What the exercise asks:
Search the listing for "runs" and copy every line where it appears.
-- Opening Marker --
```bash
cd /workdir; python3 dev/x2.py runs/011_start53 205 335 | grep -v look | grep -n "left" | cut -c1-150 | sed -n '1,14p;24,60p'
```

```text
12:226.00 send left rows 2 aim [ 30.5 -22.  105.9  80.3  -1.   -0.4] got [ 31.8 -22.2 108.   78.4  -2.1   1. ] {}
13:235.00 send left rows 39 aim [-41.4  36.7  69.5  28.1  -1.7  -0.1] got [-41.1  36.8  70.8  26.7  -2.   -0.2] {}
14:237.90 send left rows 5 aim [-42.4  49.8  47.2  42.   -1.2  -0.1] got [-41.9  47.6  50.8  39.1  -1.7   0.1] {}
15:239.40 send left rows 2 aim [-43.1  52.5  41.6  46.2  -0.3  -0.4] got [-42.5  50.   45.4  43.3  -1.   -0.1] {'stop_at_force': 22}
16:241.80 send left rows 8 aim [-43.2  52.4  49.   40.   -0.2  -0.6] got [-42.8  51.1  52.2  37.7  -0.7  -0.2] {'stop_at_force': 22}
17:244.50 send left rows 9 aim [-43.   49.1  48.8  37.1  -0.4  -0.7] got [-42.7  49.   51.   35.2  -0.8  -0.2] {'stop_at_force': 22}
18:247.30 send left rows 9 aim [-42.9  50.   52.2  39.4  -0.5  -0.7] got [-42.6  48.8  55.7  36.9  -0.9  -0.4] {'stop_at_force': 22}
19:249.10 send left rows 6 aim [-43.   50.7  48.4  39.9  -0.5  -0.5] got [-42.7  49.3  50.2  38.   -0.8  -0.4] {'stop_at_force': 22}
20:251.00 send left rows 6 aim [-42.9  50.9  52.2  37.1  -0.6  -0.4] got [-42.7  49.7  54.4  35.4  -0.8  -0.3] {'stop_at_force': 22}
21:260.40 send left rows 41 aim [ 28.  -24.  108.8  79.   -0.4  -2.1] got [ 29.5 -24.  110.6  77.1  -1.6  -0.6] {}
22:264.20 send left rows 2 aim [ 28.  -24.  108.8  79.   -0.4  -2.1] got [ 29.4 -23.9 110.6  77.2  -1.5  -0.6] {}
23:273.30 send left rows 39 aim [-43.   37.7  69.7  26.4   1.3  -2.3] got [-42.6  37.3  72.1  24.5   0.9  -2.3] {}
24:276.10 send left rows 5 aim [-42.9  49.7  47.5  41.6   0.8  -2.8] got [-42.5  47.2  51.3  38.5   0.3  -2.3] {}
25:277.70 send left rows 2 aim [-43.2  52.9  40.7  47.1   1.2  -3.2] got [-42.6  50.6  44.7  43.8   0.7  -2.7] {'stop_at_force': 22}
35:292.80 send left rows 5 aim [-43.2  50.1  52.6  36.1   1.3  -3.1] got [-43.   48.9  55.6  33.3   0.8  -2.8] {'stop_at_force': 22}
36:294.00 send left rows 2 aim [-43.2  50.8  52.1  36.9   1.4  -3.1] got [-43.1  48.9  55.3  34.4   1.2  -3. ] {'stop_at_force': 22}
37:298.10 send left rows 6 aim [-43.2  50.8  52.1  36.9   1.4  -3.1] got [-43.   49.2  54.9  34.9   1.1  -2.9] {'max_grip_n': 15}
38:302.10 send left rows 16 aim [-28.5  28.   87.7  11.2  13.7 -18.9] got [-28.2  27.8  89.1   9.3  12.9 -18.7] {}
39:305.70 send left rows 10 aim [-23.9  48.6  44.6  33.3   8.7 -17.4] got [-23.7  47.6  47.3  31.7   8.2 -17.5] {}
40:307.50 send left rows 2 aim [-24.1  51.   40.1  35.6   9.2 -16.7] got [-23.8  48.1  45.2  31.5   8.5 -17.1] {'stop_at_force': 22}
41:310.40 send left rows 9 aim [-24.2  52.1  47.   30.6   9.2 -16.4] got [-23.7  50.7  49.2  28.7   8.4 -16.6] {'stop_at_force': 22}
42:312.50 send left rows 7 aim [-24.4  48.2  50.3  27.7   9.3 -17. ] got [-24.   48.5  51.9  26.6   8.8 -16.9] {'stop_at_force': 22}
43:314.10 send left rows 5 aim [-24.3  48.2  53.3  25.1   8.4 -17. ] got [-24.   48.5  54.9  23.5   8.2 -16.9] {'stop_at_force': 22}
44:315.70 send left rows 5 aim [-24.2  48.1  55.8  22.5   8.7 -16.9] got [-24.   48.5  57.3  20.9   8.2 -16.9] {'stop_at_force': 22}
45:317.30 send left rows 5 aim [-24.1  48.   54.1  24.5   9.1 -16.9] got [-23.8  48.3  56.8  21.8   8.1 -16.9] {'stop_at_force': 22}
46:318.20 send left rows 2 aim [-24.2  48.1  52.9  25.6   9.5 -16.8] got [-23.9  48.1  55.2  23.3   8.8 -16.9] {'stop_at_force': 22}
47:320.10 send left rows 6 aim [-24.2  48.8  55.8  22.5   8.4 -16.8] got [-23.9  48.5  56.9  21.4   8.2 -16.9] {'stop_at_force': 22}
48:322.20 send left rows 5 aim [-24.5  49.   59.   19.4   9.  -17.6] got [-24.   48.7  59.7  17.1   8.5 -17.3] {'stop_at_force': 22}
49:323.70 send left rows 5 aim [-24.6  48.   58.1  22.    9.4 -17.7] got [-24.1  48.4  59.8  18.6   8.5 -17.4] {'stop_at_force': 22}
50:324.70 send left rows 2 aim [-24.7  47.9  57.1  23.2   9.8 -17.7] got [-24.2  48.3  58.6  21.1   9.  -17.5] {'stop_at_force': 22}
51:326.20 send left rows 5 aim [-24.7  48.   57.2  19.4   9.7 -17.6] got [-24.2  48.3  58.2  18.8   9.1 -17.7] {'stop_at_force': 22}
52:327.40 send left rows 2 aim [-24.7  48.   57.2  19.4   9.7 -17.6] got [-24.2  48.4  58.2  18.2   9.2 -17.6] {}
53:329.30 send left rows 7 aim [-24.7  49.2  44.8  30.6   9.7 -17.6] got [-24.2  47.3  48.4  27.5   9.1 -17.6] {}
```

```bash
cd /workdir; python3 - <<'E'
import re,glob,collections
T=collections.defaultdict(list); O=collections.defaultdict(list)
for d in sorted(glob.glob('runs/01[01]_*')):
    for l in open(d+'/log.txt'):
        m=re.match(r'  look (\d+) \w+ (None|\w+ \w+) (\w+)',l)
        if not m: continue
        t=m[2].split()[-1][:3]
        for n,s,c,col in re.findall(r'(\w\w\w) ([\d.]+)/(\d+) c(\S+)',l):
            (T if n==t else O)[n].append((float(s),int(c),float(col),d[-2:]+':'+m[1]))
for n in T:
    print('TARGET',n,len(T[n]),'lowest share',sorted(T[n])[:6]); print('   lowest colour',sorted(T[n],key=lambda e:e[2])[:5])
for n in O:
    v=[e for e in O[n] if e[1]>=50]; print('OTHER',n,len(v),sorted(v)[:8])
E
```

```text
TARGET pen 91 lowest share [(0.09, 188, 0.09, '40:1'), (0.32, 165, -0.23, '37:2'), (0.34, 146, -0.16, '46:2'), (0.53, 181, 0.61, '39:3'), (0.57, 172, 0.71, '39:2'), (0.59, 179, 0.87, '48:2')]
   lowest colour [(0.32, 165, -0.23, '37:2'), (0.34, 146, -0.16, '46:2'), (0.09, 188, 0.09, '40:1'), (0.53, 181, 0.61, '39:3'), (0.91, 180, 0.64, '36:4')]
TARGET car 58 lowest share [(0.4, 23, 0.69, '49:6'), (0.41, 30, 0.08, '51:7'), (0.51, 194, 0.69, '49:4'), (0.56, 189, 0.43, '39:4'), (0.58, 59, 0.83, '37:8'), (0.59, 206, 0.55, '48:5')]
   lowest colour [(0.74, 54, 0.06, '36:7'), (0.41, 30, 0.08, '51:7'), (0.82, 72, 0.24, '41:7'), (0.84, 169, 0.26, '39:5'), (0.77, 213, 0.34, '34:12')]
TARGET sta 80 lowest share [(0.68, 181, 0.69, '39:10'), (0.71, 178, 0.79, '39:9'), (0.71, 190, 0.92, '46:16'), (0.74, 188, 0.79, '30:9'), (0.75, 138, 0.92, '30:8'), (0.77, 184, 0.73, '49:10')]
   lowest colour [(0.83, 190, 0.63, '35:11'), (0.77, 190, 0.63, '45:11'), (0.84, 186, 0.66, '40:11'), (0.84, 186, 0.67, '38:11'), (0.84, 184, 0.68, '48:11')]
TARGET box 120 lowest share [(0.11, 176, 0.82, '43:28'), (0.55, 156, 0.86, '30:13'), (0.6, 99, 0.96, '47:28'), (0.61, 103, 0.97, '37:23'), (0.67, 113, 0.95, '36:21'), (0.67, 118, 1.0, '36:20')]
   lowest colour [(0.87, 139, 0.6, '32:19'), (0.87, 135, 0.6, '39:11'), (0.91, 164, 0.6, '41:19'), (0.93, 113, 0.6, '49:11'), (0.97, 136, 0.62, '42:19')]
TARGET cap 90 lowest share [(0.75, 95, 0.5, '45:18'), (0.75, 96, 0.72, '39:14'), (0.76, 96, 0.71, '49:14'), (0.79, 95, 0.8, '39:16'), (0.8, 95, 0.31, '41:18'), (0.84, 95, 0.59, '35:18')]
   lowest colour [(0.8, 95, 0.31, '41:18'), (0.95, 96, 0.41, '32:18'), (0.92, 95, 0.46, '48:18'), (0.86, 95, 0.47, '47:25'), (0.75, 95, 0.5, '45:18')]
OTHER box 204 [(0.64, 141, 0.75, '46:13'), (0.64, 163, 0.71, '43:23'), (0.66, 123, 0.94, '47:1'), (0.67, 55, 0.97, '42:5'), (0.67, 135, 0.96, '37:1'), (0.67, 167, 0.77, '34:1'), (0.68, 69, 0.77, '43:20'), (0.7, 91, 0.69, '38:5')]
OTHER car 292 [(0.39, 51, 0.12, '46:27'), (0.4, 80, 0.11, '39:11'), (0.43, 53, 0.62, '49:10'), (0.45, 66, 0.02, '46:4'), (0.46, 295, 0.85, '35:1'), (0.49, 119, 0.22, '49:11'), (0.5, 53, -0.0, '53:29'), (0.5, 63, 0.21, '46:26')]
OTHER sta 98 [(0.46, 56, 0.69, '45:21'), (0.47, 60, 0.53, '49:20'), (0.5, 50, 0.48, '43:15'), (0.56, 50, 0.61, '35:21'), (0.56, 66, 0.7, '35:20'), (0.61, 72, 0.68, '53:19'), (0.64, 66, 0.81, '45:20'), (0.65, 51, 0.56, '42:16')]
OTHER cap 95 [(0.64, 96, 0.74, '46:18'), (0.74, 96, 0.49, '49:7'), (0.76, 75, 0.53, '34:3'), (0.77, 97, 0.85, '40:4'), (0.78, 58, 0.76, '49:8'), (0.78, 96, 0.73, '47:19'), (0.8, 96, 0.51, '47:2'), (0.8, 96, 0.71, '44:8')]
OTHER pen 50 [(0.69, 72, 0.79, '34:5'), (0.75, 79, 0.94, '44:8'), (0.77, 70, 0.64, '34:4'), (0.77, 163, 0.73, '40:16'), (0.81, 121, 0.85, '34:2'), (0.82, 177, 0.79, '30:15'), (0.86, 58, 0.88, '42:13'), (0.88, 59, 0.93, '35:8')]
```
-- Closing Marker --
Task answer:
cd /workdir; python3 dev/x2.py runs/011_start53 205 335 | grep -v look | grep -n "left" | cut -c1-150 | sed -n '1,14p;24,60p'
for d in sorted(glob.glob('runs/01[01]_*')):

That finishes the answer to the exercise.